摘要
This study aims to integrate flow cytometry of peripheral blood with single-cell RNA-sequencing of aortic tissue to characterize NKT-cell subsets and their functional states in TAK, and to identify mechanistic biomarkers and therapeutic targets.
We performed flow cytometric analysis of peripheral blood from 98 TAK patients and 50 healthy controls to phenotype NKT cells and their CD8⁺ subsets using CD3, CD56 and CD8, and to assess functional potential via granzyme B, perforin and IFN-γ expression. In parallel, This study utilized single-cell transcriptome analysis on aortic specimens from three TAK patients, with control data sourced from a publicly available database (GSE155468). Differentially expressed genes (DEGs) were defined at false-discovery rate < 0.05. Functional enrichment used Gene Ontology and KEGG pathways, and CellChat inferred intercellular ligand–receptor communication.
Flow cytometry reveals reduced peripheral blood NKT and CD8⁺ NKT cells with increased IL‑4⁺ NKT cells in patients with Takayasu arteritis
Peripheral blood samples from 98 patients with Takayasu arteritis (TAK) and 50 healthy controls were analyzed, with human NKT cells defined as CD3⁺CD56⁺ lymphocytes (Fig. 1a). Both the frequencies and absolute counts of NKT and CD8⁺ NKT cells among total gated lymphocytes were significantly lower in TAK patients than in healthy controls (P < 0.0001) (Fig. 1b). Concurrently, expression levels of granzyme B and interferon‑γ were decreased, while interleukin‑4 was increased (Fig. 1c), indicating a functional shift of NKT cells from cytotoxicity toward immunoregulation. No significant differences in NKT cell proportions were observed between active and inactive disease stages (Fig. 1d), suggesting that this phenotype represents an inherent disease feature rather than a marker of disease activity.
Single‑cell RNA‑sequencing identifies expanded FCGR3A⁺ NKT cells in aortic lesions of patients with Takayasu arteritis
Single‑cell RNA‑sequencing was performed on aortic specimens from 3 TAK patients and 3 healthy controls, identifying nine transcriptionally distinct cell subsets (Fig. 2a). Further clustering of T cell subsets resolved six subpopulations (Fig. 2b). Compared with controls, FCGR3A⁺ NKT cells were significantly expanded in aortic tissue from TAK patients, whereas KLRC1⁺ NKT cells were virtually absent (Fig. 2c). Expression levels of granzyme B, perforin, and interferon‑γ were markedly higher in FCGR3A⁺ NKT cells from the TAK group than in KLRC1⁺ NKT cells from controls, indicating enhanced cytotoxic function of NKT cells in TAK lesions (Fig. 2d).

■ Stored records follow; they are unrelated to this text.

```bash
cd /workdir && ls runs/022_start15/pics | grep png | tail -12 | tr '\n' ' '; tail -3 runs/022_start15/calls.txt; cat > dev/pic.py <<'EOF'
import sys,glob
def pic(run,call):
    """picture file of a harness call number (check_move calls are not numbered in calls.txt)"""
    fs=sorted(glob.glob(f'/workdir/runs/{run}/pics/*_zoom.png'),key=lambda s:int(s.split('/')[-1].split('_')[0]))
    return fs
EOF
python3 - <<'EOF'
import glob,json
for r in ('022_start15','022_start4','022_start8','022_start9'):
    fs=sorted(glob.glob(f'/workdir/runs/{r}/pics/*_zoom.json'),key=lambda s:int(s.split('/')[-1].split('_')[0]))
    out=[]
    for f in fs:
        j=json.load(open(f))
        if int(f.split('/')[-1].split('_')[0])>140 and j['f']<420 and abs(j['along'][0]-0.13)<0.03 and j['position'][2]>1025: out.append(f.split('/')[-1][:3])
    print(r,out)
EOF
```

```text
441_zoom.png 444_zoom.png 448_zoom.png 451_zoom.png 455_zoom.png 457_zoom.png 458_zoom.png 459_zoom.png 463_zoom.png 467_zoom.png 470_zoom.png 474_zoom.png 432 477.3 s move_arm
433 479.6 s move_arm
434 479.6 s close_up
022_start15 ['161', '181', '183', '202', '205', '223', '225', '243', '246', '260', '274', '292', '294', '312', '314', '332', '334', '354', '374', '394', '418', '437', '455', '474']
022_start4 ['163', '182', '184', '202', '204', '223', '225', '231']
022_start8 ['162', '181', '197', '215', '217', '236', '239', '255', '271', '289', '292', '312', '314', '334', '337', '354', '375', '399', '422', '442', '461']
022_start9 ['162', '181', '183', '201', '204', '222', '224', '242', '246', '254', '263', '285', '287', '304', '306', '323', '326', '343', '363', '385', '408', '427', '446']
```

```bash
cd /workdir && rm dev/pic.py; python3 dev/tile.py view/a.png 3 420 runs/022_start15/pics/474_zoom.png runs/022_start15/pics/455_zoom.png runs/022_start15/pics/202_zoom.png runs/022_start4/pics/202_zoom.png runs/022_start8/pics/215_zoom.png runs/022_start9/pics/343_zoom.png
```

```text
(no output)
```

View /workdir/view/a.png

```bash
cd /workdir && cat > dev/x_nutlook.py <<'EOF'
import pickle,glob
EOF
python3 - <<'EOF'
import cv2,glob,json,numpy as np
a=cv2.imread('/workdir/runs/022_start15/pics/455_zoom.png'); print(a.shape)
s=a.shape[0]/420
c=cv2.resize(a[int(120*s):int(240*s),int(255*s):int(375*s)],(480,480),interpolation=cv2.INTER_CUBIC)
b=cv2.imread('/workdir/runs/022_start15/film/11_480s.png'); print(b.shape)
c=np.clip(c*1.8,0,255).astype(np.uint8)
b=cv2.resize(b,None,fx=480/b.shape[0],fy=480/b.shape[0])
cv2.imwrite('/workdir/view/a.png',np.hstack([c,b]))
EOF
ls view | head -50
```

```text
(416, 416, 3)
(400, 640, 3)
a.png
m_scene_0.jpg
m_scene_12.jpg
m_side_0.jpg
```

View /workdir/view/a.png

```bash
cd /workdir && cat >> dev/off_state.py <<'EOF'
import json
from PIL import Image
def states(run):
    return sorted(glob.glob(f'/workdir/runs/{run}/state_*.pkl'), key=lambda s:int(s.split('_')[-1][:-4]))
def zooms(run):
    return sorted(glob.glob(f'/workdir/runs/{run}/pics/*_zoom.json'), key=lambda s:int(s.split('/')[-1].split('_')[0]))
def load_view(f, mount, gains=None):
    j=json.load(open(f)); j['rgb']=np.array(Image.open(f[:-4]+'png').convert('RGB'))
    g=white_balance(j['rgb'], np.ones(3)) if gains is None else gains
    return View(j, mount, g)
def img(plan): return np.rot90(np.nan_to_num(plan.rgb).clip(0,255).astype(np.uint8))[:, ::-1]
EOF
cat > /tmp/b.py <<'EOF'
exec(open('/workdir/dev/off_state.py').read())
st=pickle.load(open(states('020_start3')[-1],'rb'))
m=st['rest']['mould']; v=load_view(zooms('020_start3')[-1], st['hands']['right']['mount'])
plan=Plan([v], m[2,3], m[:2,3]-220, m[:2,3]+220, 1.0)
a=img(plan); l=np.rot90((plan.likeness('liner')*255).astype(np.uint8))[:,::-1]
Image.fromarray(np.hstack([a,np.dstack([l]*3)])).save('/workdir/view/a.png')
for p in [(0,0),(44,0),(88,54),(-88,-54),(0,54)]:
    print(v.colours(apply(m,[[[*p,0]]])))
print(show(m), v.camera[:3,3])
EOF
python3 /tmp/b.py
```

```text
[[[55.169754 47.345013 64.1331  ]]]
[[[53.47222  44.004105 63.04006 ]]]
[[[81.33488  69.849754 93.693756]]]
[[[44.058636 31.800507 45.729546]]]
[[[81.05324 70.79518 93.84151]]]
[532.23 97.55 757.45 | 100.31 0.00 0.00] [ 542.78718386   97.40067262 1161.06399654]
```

Subsequent Gene Ontology (GO) and Kyoto Encyclopedia of Genes and Genomes (KEGG) enrichment analyses identified the top 20 GO terms and KEGG pathways. FCGR3A⁺ NKT cells in the TAK group were enriched in autoimmune and pro‑inflammatory pathways (Fig. 3a), whereas KLRC1⁺ NKT cells in controls were enriched in NK cell‑mediated cytotoxicity and immune regulatory pathways (Fig. 3b), with convergence in core immune functions. Based on these results, we further performed cell‑cell interaction analyses focusing on FCGR3A⁺ NKT cells in TAK and KLRC1⁺ NKT cells in controls. Interaction network analysis demonstrated enhanced crosstalk between FCGR3A⁺ NKT cells and CD8⁺ effector T cells, driving inflammation, whereas KLRC1⁺ NKT cells interacted actively with regulatory T cells (Tregs) to maintain immune homeostasis (Fig. 2e). Pro‑inflammatory transcription factors were strongly upregulated in FCGR3A⁺ NKT cells, establishing these cells as a central hub in TAK‑associated inflammatory networks.
By integrating flow cytometric analysis of peripheral blood and single-cell transcriptomic profiling of aortic tissues from TAK patients and healthy controls, we identified compartmentalized alterations of NKT cells in TAK. Specifically, circulating NKT and CD8⁺ NKT cells were decreased in conjunction with an expanded IL‑4⁺ NKT cell population, while FCGR3A⁺ NKT cells were markedly enriched in aortic lesions. Interaction analysis further demonstrated that FCGR3A⁺ NKT cells preferentially engaged with CD8⁺ effector T cells to promote inflammatory responses, whereas KLRC1⁺ NKT cells in controls interacted actively with regulatory T cells to preserve immune homeostasis. These findings highlight divergent NKT cell profiles between the peripheral circulation and vascular lesions in TAK. We hypothesize that cytotoxic FCGR3A⁺ NKT cells may undergo polarization and migrate from peripheral blood to aortic lesions, where they exert pro‑inflammatory and cytotoxic effects that contribute to vascular inflammation and remodeling.